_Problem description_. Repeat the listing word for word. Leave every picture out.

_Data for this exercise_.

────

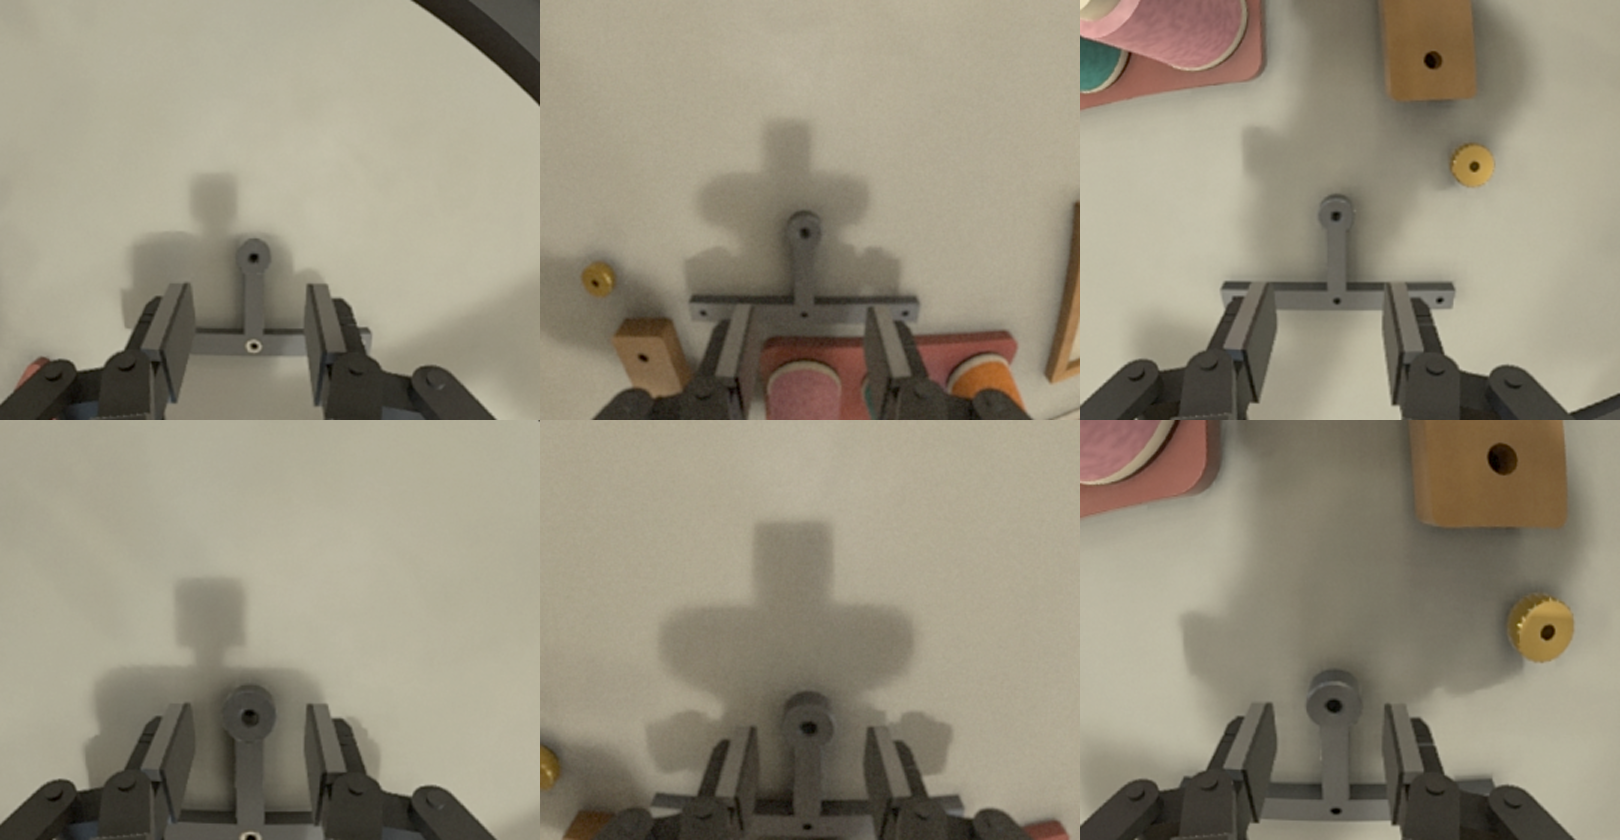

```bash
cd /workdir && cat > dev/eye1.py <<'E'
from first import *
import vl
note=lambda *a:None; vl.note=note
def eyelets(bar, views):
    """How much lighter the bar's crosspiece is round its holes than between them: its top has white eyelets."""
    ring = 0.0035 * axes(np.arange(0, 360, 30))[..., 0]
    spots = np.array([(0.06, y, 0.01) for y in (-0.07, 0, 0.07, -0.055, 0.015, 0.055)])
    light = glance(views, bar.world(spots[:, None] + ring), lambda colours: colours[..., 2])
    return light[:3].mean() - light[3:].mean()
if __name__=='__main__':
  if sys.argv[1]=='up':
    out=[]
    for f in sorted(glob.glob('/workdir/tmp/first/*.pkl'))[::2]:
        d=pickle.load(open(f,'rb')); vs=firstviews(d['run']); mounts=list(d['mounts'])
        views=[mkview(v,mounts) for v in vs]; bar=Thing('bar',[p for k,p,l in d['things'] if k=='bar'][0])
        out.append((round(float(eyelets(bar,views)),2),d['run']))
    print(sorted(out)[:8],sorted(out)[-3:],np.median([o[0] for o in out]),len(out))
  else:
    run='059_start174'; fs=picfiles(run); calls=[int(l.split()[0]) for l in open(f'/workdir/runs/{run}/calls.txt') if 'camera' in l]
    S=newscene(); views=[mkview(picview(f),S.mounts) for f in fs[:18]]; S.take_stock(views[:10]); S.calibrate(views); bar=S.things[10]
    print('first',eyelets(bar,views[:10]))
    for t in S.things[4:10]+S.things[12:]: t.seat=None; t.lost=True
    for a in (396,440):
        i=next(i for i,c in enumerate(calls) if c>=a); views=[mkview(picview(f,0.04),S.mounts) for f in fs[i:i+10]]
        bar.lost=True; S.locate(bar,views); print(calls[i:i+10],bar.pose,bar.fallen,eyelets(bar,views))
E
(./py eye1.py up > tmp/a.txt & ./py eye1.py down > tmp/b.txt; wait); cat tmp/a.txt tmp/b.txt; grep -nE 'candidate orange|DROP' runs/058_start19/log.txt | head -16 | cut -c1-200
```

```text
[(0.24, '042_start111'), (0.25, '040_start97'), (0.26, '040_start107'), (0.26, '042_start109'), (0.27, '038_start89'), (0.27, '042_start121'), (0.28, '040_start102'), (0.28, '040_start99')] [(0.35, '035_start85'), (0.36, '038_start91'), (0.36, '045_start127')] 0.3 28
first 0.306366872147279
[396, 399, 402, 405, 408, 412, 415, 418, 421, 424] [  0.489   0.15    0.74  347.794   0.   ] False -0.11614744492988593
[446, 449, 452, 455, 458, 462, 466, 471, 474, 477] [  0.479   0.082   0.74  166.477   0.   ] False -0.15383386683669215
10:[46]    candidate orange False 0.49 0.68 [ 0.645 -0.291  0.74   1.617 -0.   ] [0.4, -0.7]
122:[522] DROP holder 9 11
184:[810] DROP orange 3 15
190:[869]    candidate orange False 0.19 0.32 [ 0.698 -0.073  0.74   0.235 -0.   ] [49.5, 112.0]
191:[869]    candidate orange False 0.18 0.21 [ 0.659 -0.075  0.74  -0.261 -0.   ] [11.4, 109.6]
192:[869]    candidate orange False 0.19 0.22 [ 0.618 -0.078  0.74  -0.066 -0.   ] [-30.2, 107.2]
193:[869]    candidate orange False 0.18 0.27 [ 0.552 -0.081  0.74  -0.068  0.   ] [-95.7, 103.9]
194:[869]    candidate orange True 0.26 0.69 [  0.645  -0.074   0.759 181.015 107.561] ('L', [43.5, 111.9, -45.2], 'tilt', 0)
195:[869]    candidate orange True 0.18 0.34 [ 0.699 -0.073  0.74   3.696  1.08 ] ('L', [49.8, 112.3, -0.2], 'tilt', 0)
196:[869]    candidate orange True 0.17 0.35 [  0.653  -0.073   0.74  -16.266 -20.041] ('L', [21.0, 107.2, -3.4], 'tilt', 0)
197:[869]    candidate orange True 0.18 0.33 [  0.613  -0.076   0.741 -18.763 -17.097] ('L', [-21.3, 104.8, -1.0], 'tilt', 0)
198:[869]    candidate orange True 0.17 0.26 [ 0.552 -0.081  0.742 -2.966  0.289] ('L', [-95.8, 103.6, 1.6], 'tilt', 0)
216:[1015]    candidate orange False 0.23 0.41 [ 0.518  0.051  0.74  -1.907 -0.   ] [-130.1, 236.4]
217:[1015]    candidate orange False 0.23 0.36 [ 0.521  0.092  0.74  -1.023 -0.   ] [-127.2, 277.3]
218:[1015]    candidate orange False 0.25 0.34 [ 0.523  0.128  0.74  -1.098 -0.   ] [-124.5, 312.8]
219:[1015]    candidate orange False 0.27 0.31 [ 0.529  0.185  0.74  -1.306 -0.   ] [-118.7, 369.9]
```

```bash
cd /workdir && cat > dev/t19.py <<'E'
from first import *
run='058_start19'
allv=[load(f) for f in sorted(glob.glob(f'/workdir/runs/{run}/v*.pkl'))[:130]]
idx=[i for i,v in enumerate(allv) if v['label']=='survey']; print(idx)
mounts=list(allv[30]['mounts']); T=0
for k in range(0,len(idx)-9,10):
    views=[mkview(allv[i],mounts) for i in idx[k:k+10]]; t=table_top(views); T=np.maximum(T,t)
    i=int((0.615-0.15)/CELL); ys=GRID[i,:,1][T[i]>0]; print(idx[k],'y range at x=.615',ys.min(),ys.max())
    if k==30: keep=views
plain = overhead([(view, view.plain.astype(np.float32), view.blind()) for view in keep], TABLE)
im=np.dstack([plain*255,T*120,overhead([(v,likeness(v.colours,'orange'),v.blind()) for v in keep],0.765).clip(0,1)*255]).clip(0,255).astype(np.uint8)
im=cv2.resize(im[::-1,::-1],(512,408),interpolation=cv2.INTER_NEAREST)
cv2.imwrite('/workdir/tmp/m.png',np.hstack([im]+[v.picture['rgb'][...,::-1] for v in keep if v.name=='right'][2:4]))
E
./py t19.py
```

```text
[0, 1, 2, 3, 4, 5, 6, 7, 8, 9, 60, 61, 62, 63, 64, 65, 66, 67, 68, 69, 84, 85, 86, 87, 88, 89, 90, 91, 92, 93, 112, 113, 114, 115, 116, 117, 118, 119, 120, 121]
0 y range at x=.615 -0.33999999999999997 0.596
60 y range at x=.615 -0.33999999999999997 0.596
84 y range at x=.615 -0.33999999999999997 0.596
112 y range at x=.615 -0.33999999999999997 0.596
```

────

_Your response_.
```bash
cd /workdir && cat > dev/eye1.py <<'E'
from first import *
import vl
note=lambda *a:None; vl.note=note
def eyelets(bar, views):
    """How much lighter the bar's crosspiece is round its holes than between them: its top has white eyelets."""
    ring = 0.0035 * axes(np.arange(0, 360, 30))[..., 0]
    spots = np.array([(0.06, y, 0.01) for y in (-0.07, 0, 0.07, -0.055, 0.015, 0.055)])
    light = glance(views, bar.world(spots[:, None] + ring), lambda colours: colours[..., 2])
    return light[:3].mean() - light[3:].mean()
if __name__=='__main__':
  if sys.argv[1]=='up':
    out=[]
    for f in sorted(glob.glob('/workdir/tmp/first/*.pkl'))[::2]:
        d=pickle.load(open(f,'rb')); vs=firstviews(d['run']); mounts=list(d['mounts'])
        views=[mkview(v,mounts) for v in vs]; bar=Thing('bar',[p for k,p,l in d['things'] if k=='bar'][0])
        out.append((round(float(eyelets(bar,views)),2),d['run']))
    print(sorted(out)[:8],sorted(out)[-3:],np.median([o[0] for o in out]),len(out))
  else:
    run='059_start174'; fs=picfiles(run); calls=[int(l.split()[0]) for l in open(f'/workdir/runs/{run}/calls.txt') if 'camera' in l]
    S=newscene(); views=[mkview(picview(f),S.mounts) for f in fs[:18]]; S.take_stock(views[:10]); S.calibrate(views); bar=S.things[10]
    print('first',eyelets(bar,views[:10]))
    for t in S.things[4:10]+S.things[12:]: t.seat=None; t.lost=True
    for a in (396,440):
        i=next(i for i,c in enumerate(calls) if c>=a); views=[mkview(picview(f,0.04),S.mounts) for f in fs[i:i+10]]
        bar.lost=True; S.locate(bar,views); print(calls[i:i+10],bar.pose,bar.fallen,eyelets(bar,views))
E
(./py eye1.py up > tmp/a.txt & ./py eye1.py down > tmp/b.txt; wait); cat tmp/a.txt tmp/b.txt; grep -nE 'candidate orange|DROP' runs/058_start19/log.txt | head -16 | cut -c1-200
```

```text
[(0.24, '042_start111'), (0.25, '040_start97'), (0.26, '040_start107'), (0.26, '042_start109'), (0.27, '038_start89'), (0.27, '042_start121'), (0.28, '040_start102'), (0.28, '040_start99')] [(0.35, '035_start85'), (0.36, '038_start91'), (0.36, '045_start127')] 0.3 28
first 0.306366872147279
[396, 399, 402, 405, 408, 412, 415, 418, 421, 424] [  0.489   0.15    0.74  347.794   0.   ] False -0.11614744492988593
[446, 449, 452, 455, 458, 462, 466, 471, 474, 477] [  0.479   0.082   0.74  166.477   0.   ] False -0.15383386683669215
10:[46]    candidate orange False 0.49 0.68 [ 0.645 -0.291  0.74   1.617 -0.   ] [0.4, -0.7]
122:[522] DROP holder 9 11
184:[810] DROP orange 3 15
190:[869]    candidate orange False 0.19 0.32 [ 0.698 -0.073  0.74   0.235 -0.   ] [49.5, 112.0]
191:[869]    candidate orange False 0.18 0.21 [ 0.659 -0.075  0.74  -0.261 -0.   ] [11.4, 109.6]
192:[869]    candidate orange False 0.19 0.22 [ 0.618 -0.078  0.74  -0.066 -0.   ] [-30.2, 107.2]
193:[869]    candidate orange False 0.18 0.27 [ 0.552 -0.081  0.74  -0.068  0.   ] [-95.7, 103.9]
194:[869]    candidate orange True 0.26 0.69 [  0.645  -0.074   0.759 181.015 107.561] ('L', [43.5, 111.9, -45.2], 'tilt', 0)
195:[869]    candidate orange True 0.18 0.34 [ 0.699 -0.073  0.74   3.696  1.08 ] ('L', [49.8, 112.3, -0.2], 'tilt', 0)
196:[869]    candidate orange True 0.17 0.35 [  0.653  -0.073   0.74  -16.266 -20.041] ('L', [21.0, 107.2, -3.4], 'tilt', 0)
197:[869]    candidate orange True 0.18 0.33 [  0.613  -0.076   0.741 -18.763 -17.097] ('L', [-21.3, 104.8, -1.0], 'tilt', 0)
198:[869]    candidate orange True 0.17 0.26 [ 0.552 -0.081  0.742 -2.966  0.289] ('L', [-95.8, 103.6, 1.6], 'tilt', 0)
216:[1015]    candidate orange False 0.23 0.41 [ 0.518  0.051  0.74  -1.907 -0.   ] [-130.1, 236.4]
217:[1015]    candidate orange False 0.23 0.36 [ 0.521  0.092  0.74  -1.023 -0.   ] [-127.2, 277.3]
218:[1015]    candidate orange False 0.25 0.34 [ 0.523  0.128  0.74  -1.098 -0.   ] [-124.5, 312.8]
219:[1015]    candidate orange False 0.27 0.31 [ 0.529  0.185  0.74  -1.306 -0.   ] [-118.7, 369.9]
```

```bash
cd /workdir && cat > dev/t19.py <<'E'
from first import *
run='058_start19'
allv=[load(f) for f in sorted(glob.glob(f'/workdir/runs/{run}/v*.pkl'))[:130]]
idx=[i for i,v in enumerate(allv) if v['label']=='survey']; print(idx)
mounts=list(allv[30]['mounts']); T=0
for k in range(0,len(idx)-9,10):
    views=[mkview(allv[i],mounts) for i in idx[k:k+10]]; t=table_top(views); T=np.maximum(T,t)
    i=int((0.615-0.15)/CELL); ys=GRID[i,:,1][T[i]>0]; print(idx[k],'y range at x=.615',ys.min(),ys.max())
    if k==30: keep=views
plain = overhead([(view, view.plain.astype(np.float32), view.blind()) for view in keep], TABLE)
im=np.dstack([plain*255,T*120,overhead([(v,likeness(v.colours,'orange'),v.blind()) for v in keep],0.765).clip(0,1)*255]).clip(0,255).astype(np.uint8)
im=cv2.resize(im[::-1,::-1],(512,408),interpolation=cv2.INTER_NEAREST)
cv2.imwrite('/workdir/tmp/m.png',np.hstack([im]+[v.picture['rgb'][...,::-1] for v in keep if v.name=='right'][2:4]))
E
./py t19.py
```

```text
[0, 1, 2, 3, 4, 5, 6, 7, 8, 9, 60, 61, 62, 63, 64, 65, 66, 67, 68, 69, 84, 85, 86, 87, 88, 89, 90, 91, 92, 93, 112, 113, 114, 115, 116, 117, 118, 119, 120, 121]
0 y range at x=.615 -0.33999999999999997 0.596
60 y range at x=.615 -0.33999999999999997 0.596
84 y range at x=.615 -0.33999999999999997 0.596
112 y range at x=.615 -0.33999999999999997 0.596
```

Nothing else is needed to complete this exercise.